United States District Court, D. Colorado

September 19, 2017

CATHLEEN CARMODY, Plaintiffs,
v.
SHERIFF MIKE ENSMINGER, in his individual and official capacities, UNDERSHERIFF STANLEY BISHOP, in his individual capacity, CORPORAL FRANK SCOFIELD, in his individual capacity, DEPUTY ERIC VOIGT, in his individual capacity, CORRECTIONAL HEALTHCARE MANAGEMENT, INC., CORRECTIONAL HEALTHCARE COMPANIES, INC., CORRECT CARE SOLUTIONS, LLC, and NURSE SUSAN CAMPBELL in her individual capacity, Defendants.

          ORDER

          Philip A. Brimmer, United States District Judge

         This matter is before the Court on County Defendants' Motion for Partial Dismissal [Docket No. 26] filed by Defendants Sheriff Mike Ensminger, Undersheriff Stanley Bishop, Corporal Frank Scofield, and Deputy Eric Voigt (collectively, “County Defendants”); Correctional Healthcare Management, Inc.; Correctional Healthcare Companies, Inc.; and Correct Care Solutions, LLC's Motion to Dismiss in Lieu of Answer [Docket No. 28]; and Nurse Sue's Motion to Dismiss in Lieu of Answer [Docket No. 29] filed by defendant Nurse Susan Campbell.[1] The Court has jurisdiction pursuant to 28 U.S.C. § 1331.

         I. BACKGROUND[2]

         This suit arises from plaintiff Cathleen Carmody's fall while in custody at Teller County Detention Center. In September 2014, when plaintiff was sixty-three years old, she had hip replacement surgery. Docket No. 38 at 6, ¶ 24. Because of the surgery, plaintiff was told by her doctor to use a walker to aid her balance until she no longer needed it. Id., ¶ 25.

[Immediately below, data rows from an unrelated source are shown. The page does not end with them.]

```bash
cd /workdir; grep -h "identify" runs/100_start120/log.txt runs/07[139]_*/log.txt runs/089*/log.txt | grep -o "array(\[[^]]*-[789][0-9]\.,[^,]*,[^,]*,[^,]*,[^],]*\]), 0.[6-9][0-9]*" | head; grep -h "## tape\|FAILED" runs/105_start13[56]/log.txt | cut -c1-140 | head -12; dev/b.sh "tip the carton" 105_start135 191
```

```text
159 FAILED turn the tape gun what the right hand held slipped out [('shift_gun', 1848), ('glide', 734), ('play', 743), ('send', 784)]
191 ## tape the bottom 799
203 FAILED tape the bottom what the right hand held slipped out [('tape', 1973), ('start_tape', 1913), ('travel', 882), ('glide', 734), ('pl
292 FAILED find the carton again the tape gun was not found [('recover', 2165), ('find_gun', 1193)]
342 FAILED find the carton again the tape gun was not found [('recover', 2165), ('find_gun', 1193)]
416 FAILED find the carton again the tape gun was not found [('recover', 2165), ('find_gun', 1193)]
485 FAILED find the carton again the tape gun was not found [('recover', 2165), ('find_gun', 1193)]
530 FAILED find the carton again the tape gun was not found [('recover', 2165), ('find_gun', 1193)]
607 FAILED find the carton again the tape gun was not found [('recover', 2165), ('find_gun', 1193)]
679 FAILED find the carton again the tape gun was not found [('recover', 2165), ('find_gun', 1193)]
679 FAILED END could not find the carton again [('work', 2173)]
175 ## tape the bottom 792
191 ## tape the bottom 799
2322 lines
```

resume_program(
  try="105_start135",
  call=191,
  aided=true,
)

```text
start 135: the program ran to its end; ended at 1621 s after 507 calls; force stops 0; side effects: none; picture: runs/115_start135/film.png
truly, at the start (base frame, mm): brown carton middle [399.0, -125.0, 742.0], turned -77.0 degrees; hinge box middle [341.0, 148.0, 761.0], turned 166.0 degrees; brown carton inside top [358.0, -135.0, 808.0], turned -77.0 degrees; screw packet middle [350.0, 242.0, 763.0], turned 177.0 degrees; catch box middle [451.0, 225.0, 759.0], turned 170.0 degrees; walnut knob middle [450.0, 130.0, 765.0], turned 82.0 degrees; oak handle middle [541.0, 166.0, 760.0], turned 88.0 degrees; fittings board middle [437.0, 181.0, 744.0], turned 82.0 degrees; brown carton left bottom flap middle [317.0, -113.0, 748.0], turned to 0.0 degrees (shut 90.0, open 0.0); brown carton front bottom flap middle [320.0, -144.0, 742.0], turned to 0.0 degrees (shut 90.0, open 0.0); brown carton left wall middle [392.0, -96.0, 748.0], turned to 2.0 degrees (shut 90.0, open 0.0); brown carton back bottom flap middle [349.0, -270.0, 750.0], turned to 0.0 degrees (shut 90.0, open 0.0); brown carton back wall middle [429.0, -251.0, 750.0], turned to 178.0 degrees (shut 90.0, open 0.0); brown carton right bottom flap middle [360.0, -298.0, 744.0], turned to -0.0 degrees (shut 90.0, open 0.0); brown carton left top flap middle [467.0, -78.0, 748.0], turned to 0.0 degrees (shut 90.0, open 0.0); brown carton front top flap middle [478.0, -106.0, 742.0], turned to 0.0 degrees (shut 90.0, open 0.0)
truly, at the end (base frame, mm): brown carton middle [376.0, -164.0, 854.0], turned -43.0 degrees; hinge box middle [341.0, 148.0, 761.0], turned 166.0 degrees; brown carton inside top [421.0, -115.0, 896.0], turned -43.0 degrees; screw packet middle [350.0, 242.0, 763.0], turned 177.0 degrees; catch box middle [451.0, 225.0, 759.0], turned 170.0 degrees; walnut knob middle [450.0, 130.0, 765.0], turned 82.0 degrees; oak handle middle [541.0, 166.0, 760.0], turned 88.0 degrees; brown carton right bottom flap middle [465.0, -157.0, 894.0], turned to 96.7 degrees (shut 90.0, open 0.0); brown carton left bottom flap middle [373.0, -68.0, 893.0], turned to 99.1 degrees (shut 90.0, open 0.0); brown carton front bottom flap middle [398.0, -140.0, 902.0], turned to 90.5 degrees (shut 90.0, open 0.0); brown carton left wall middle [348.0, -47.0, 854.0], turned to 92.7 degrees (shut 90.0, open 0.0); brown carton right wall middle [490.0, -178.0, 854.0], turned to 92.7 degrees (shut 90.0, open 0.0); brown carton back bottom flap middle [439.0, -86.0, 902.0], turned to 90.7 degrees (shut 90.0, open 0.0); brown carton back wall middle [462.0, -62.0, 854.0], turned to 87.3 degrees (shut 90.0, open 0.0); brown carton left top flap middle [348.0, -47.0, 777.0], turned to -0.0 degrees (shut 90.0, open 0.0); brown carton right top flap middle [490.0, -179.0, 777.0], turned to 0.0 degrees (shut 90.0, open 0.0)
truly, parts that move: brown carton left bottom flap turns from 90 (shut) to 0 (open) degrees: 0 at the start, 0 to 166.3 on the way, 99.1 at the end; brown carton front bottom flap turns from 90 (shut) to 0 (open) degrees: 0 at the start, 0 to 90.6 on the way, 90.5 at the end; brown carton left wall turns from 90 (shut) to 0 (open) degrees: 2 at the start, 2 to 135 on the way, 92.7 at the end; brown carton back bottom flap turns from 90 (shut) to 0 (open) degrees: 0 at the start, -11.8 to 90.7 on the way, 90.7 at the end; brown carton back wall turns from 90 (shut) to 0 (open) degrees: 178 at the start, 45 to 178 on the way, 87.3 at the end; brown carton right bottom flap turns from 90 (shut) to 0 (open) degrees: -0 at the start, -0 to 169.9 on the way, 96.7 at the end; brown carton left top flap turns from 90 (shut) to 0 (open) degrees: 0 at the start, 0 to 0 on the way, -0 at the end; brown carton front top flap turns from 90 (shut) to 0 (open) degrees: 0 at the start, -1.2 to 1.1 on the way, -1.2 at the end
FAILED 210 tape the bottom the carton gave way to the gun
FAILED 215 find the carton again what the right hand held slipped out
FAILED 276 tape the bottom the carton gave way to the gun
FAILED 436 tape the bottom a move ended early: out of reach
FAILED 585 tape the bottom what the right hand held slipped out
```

         On October 23, 2014, plaintiff was arrested for an alleged probation violation. Docket No. 38 at 6, ¶ 26. After appearing in court, plaintiff was taken to Teller County Detention Center. Id. The detention center is run by defendants Sheriff Mike Ensminger and Undersheriff Stanley Bishop, who set policy for the facility and determined the training of prison officials. Id. at 15, ¶ 79 and at 16, ¶¶ 82-83. Teller County had a contract with defendants Correctional Healthcare Management, Inc., Correctional Healthcare Companies, Inc., and Correct Care Solutions, LLC (collectively “CCS Defendants”) to provide medical staff and services at the detention center, including training of prison staff regarding medical care. Id. at 4-5, ¶¶ 17-21 and at 16, ¶ 81. At facilities that contract with CCS Defendants, including Teller County Detention Center, numerous inmates have suffered injuries as a result of inadequate medical care. Id. at 11-14, ¶¶ 58-69.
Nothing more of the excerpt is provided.